We could upgrade our LT rating should Prysmian's financial profile improve above our expectations, particularly if the group manages to deleverage as a result of its continued FCF generation with no debt-funded acquisition in the near future. For the same business risk profile, a decline in the group’s EthiFinance Ratings-adjusted net leverage ratio to below 1.7x and an interest coverage ratio above 12.0x, for a sustained period of time, could entail a long-term rating upgrade to BBB+. 

  • Long-term rating negative factors (↓)

We could downgrade our LT rating should Prysmian’s financial profile deteriorate, which could be resulting from a larger debt-funded acquisition than the one we forecast. For the same business risk profile, an EthiFinance Ratings-adjusted net leverage ratio above 2.5x and an interest coverage ratio below 8.0x, for a sustained period of time could entail a long-term rating downgrade to BBB-.


Sources of information

The credit rating issued in this report is unsolicited. The credit rating is based exclusively on public information, being the main sources the following:

  1. Annual Audit Report.
  2. Corporate Governance Report.
  3. Corporate Website.
  4. Information published in the Official Bulletins.

The information was thoroughly reviewed to ensure that it is valid and consistent, and is considered satisfactory. Nevertheless, EthiFinance Ratings assumes no responsibility for the accuracy of the information and the conclusions drawn from it.

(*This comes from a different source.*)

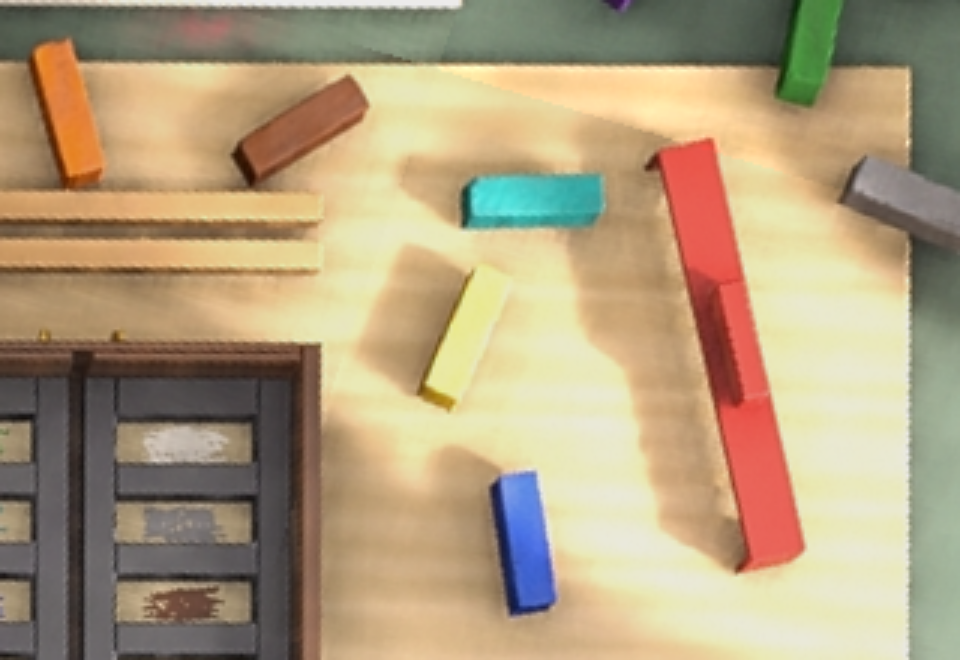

Level of the rated entity participation in the rating process

EthiFinance Ratings

Additional information

  • The rating was carried out in accordance with Regulation (EC) N°1060/2009 of the European Parliament and the Council of 16 September 2009, on credit rating agencies. Principal methodology used in this research are :
  • The rating scale used in this report is available at https://www.ethifinance.com/en/ratings/ratingScale.
  • EthiFinance Ratings publishes data on the historical default rates of the rating categories, which are located in the central statistics repository CEREP, of the European Securities and Markets Authority (ESMA).
  • In accordance with Article 6 (2), in conjunction with Annex I, section B (4) of the Regulation (EC) No 1060/2009 of the European Parliament and of the Council of 16 September 2009, it is reported that during the last 12 months EthiFinance Ratings has not provided ancillary services to the rated entity or its related third parties.
  • The issued credit rating has been notified to the rated entity, and has not been modified since.